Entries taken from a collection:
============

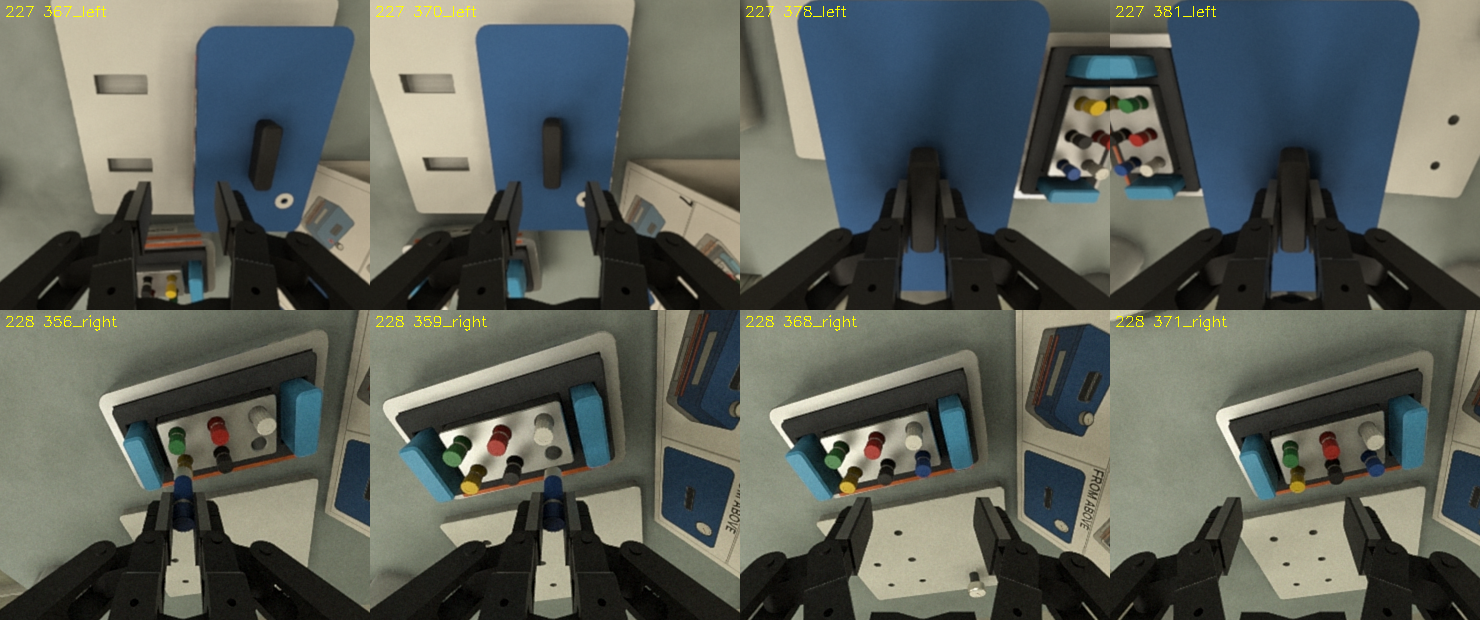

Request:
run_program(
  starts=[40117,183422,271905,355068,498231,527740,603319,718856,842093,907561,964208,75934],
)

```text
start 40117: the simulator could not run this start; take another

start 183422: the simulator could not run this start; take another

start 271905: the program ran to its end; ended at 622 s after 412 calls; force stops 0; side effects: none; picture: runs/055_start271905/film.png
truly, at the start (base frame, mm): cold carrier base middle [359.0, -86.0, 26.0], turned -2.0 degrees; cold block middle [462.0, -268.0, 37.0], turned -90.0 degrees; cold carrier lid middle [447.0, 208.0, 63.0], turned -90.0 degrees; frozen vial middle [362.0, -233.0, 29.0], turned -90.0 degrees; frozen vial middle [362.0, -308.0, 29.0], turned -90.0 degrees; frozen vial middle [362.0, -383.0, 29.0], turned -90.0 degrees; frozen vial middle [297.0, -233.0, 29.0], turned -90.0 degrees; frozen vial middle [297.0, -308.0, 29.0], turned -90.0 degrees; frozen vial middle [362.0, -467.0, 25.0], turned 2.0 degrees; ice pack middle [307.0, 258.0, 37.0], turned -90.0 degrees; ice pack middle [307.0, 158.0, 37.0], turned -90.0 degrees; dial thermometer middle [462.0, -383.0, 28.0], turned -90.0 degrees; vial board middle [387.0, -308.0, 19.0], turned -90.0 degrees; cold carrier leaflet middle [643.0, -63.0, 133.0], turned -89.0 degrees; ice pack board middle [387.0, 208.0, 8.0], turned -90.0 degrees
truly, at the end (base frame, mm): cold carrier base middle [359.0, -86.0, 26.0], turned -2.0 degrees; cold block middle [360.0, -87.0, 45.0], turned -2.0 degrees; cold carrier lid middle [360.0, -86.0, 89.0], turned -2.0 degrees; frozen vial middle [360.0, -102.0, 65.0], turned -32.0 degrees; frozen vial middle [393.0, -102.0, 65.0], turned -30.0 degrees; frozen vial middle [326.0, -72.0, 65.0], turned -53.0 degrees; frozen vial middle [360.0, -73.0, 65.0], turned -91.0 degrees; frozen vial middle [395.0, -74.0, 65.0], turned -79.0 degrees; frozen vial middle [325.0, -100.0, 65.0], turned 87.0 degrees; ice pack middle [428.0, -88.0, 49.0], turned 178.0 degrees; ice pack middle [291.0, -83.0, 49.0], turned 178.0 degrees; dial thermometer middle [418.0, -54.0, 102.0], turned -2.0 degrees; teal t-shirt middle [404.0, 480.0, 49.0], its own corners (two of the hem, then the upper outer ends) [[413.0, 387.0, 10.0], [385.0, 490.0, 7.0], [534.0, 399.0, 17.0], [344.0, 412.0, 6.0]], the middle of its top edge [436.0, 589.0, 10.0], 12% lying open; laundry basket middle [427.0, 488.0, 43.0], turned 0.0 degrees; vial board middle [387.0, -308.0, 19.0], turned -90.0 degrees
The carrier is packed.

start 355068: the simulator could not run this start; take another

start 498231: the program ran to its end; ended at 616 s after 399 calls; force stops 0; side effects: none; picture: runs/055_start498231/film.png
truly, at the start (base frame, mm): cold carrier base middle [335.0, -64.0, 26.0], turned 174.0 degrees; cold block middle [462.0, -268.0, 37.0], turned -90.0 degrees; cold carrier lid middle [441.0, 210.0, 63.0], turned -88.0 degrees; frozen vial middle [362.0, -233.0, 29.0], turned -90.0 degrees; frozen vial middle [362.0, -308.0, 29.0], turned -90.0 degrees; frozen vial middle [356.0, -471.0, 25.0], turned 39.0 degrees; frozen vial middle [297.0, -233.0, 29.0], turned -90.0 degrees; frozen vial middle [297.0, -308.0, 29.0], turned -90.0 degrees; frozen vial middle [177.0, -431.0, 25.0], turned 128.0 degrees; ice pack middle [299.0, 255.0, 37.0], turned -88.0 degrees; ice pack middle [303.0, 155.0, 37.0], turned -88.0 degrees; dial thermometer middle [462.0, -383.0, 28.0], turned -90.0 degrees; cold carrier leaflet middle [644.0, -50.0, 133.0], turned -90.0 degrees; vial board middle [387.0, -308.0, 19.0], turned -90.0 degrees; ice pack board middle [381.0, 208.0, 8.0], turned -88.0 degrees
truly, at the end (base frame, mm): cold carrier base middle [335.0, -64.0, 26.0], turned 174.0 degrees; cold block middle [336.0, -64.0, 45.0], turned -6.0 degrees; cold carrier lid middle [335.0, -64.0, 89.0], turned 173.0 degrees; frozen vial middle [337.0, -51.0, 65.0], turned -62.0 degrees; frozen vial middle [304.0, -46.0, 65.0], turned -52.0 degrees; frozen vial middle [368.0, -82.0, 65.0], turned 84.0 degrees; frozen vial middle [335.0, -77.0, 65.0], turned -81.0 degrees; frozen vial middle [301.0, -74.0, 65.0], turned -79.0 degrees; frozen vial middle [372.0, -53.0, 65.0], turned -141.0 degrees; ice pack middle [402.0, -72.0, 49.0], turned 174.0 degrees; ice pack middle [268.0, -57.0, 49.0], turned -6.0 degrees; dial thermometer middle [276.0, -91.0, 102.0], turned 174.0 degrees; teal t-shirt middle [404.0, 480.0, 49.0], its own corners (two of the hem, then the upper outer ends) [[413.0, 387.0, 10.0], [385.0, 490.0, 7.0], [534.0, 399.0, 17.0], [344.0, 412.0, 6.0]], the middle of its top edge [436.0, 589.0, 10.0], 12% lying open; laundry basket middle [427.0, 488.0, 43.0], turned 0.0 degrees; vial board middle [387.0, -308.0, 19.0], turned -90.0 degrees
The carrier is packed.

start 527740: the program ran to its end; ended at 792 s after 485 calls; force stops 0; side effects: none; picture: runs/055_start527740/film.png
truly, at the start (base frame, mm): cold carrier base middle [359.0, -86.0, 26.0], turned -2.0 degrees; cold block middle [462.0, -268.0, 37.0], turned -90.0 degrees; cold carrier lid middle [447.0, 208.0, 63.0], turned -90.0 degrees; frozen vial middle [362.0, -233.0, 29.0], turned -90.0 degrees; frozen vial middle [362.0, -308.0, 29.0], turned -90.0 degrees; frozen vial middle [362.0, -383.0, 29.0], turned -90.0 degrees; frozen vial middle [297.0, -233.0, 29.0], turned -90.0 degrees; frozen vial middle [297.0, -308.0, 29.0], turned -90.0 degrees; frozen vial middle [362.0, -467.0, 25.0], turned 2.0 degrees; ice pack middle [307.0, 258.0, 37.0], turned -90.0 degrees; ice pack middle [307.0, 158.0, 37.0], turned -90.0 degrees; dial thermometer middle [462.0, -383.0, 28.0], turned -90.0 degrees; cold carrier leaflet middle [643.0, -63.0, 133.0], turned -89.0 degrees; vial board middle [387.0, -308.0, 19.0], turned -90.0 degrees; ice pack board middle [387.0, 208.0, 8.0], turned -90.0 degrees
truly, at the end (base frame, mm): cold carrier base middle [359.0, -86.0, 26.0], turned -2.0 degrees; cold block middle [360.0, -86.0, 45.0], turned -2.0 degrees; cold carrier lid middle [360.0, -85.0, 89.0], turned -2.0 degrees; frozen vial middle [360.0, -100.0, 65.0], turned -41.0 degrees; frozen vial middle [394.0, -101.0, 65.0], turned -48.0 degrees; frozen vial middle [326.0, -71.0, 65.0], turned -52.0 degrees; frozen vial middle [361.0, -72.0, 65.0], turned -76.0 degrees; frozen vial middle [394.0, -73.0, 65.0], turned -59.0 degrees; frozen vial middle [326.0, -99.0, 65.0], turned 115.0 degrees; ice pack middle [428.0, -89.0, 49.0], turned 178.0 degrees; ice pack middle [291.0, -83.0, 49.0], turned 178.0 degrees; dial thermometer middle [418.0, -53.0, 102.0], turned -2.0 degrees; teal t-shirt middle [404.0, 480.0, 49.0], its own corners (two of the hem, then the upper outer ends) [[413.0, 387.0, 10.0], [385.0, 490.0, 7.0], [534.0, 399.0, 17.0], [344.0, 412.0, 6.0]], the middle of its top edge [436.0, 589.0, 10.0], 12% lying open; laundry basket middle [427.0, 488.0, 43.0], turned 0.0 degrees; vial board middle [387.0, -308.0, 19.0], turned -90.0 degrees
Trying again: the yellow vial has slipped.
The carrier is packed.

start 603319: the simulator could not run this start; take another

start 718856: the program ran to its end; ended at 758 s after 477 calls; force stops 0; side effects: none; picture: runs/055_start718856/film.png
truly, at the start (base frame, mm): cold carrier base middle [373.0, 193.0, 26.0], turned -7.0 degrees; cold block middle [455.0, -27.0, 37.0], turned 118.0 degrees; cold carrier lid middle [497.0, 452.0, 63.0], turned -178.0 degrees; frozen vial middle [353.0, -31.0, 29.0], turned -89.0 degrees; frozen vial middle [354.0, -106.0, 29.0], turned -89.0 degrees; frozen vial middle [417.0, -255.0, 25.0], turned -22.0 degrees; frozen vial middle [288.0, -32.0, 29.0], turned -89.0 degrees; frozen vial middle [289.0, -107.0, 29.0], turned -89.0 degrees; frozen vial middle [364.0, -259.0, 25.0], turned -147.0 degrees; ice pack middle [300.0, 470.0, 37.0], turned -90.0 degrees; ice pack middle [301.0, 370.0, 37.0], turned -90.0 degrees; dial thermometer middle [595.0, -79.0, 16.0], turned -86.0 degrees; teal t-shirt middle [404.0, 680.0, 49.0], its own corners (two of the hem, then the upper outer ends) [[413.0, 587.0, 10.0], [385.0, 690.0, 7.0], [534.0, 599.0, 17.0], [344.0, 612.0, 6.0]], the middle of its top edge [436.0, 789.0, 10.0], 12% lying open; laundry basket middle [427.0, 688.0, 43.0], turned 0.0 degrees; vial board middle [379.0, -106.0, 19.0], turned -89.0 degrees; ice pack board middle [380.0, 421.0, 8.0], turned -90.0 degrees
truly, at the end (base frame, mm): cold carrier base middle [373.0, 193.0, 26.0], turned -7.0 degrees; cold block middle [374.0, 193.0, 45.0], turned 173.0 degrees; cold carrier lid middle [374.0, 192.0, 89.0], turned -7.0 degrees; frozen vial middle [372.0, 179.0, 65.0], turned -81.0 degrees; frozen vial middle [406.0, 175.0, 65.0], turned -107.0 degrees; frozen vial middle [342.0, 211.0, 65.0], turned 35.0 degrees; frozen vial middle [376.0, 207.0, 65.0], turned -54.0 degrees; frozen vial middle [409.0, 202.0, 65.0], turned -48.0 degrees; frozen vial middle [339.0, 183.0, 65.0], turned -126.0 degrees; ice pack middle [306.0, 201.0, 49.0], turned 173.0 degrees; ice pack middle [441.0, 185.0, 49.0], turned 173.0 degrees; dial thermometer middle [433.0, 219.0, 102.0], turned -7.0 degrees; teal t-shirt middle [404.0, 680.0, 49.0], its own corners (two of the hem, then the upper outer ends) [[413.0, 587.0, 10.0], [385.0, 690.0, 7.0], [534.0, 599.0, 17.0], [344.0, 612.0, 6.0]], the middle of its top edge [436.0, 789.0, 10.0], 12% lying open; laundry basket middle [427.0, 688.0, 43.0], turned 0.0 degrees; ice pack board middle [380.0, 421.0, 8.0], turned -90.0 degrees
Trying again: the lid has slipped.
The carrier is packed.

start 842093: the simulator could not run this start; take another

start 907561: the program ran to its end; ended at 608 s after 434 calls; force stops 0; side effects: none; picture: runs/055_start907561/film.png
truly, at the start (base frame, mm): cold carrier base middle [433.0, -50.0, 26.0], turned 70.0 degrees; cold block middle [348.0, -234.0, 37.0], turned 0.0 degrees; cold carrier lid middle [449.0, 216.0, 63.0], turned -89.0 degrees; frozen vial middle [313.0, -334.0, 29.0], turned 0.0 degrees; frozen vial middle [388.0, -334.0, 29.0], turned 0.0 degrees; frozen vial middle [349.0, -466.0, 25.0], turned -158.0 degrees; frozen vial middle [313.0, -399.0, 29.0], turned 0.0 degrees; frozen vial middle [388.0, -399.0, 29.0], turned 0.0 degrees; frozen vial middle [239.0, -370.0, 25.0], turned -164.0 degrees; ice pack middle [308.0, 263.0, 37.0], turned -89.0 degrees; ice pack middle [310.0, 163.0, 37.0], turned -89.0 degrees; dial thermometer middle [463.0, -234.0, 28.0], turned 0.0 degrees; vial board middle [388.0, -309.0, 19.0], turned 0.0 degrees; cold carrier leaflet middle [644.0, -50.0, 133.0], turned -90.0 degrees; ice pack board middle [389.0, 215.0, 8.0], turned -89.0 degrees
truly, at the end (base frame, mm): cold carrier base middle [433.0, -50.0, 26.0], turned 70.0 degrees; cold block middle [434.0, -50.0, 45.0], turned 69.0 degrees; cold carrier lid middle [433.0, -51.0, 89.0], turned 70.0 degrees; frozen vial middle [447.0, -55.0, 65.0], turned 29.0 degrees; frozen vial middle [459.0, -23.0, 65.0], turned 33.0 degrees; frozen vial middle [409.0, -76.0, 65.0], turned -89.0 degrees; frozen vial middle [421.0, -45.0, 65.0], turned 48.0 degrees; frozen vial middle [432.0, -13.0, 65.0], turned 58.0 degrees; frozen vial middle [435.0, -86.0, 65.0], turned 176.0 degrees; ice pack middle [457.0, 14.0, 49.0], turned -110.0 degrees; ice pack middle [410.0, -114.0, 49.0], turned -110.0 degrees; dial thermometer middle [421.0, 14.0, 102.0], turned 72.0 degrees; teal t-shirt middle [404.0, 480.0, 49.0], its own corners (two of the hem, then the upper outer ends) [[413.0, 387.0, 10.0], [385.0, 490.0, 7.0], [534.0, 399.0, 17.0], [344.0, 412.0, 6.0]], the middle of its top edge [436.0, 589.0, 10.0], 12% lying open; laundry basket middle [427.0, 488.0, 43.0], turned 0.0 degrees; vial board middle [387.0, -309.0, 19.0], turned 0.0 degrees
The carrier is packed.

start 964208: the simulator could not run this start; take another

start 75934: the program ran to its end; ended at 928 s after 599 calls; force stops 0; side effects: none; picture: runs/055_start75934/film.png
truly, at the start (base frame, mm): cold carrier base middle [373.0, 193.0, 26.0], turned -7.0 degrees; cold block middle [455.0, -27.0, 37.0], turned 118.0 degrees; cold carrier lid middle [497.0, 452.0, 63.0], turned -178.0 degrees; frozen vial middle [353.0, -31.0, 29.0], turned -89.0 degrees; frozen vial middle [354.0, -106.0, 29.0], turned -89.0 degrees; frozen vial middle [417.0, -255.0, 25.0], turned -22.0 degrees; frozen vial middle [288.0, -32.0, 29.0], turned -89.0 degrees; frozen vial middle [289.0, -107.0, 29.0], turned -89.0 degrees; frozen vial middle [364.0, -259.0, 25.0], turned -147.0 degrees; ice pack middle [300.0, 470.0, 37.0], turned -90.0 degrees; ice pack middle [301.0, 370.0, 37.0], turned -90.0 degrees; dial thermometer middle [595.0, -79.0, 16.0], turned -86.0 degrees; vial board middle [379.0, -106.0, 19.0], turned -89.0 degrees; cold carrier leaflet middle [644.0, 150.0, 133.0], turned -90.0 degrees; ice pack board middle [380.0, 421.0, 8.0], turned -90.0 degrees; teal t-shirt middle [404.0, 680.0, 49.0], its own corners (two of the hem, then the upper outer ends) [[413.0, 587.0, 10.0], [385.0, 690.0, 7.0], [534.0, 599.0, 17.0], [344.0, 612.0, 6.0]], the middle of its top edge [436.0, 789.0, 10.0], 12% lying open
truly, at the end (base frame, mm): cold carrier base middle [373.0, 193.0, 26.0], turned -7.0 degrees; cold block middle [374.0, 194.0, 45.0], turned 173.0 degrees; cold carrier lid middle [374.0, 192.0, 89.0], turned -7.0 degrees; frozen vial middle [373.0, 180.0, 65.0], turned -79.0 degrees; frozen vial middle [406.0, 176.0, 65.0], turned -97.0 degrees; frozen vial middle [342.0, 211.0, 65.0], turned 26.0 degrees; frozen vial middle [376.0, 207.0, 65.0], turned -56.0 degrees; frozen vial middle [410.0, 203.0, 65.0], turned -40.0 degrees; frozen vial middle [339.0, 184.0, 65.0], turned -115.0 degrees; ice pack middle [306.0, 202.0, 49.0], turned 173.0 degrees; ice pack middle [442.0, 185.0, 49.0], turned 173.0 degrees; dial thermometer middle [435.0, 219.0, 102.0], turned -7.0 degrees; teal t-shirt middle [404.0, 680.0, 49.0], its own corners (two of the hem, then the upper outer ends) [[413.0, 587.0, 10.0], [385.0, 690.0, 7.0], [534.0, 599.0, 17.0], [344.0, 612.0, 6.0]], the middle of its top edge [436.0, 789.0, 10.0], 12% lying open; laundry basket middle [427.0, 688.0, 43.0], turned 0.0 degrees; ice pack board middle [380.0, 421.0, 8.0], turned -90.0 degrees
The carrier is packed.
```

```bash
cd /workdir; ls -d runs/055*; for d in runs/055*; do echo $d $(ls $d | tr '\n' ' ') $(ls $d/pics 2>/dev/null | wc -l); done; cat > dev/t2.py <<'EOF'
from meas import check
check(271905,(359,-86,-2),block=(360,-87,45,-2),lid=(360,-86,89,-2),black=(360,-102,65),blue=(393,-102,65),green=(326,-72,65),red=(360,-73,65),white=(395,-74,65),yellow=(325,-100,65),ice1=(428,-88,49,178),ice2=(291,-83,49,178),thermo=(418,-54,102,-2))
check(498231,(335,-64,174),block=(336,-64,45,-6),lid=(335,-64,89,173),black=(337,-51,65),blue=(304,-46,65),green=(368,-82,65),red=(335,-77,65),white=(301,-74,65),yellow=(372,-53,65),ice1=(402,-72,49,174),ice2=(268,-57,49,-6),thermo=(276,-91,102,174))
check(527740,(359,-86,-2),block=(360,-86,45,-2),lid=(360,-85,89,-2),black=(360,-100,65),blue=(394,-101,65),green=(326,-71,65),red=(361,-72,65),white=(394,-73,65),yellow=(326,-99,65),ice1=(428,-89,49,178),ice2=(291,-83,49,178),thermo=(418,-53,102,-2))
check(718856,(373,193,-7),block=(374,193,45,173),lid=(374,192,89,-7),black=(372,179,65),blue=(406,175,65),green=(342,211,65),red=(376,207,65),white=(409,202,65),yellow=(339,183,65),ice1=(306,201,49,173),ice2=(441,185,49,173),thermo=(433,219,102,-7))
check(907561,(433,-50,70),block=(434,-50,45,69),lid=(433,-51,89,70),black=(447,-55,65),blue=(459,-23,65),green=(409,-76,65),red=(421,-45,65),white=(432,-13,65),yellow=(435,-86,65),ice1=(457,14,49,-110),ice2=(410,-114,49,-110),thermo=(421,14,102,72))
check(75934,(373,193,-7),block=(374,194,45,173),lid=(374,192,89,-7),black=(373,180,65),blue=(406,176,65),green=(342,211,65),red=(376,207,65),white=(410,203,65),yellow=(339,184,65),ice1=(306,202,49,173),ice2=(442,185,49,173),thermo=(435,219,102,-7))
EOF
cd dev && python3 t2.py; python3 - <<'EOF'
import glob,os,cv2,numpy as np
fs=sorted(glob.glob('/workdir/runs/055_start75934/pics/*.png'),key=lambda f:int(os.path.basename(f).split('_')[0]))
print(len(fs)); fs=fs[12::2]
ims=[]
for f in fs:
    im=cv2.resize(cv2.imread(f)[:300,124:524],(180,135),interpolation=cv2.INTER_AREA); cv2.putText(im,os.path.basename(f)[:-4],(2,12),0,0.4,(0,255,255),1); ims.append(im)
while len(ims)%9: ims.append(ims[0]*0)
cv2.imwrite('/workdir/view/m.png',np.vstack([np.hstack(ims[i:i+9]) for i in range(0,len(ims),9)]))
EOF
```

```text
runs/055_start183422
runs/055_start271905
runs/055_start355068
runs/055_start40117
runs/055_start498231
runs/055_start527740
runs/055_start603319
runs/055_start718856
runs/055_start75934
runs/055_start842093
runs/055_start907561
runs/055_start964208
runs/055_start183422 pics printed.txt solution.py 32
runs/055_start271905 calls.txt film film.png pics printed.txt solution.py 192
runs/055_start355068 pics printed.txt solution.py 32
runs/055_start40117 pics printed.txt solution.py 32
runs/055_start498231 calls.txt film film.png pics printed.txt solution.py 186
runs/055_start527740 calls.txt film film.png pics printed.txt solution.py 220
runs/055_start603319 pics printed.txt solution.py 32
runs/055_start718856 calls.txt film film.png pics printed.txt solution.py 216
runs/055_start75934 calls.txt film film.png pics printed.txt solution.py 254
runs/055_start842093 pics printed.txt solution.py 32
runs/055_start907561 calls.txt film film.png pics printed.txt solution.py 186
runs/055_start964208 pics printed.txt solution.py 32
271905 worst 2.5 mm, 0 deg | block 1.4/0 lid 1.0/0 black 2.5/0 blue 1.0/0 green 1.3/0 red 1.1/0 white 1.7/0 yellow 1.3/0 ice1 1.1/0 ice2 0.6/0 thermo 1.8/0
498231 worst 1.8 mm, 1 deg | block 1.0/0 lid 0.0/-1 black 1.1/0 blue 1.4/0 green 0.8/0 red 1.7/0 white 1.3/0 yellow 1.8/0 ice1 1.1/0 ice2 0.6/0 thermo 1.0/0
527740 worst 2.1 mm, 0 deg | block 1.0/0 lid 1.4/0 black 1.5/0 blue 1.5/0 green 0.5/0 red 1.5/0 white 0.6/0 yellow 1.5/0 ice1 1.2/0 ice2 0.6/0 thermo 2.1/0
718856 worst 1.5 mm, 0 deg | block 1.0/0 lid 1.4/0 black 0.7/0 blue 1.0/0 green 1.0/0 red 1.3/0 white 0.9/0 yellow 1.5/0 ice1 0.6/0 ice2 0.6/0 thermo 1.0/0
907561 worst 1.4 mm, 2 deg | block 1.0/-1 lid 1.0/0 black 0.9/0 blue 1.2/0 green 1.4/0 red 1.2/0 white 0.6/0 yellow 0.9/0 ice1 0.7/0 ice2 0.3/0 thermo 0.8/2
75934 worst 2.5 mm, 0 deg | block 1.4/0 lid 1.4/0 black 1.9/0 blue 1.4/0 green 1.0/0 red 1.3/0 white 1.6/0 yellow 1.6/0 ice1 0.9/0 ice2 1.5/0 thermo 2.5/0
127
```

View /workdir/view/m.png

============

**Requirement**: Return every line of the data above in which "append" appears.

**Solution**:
    im=cv2.resize(cv2.imread(f)[:300,124:524],(180,135),interpolation=cv2.INTER_AREA); cv2.putText(im,os.path.basename(f)[:-4],(2,12),0,0.4,(0,255,255),1); ims.append(im)
while len(ims)%9: ims.append(ims[0]*0)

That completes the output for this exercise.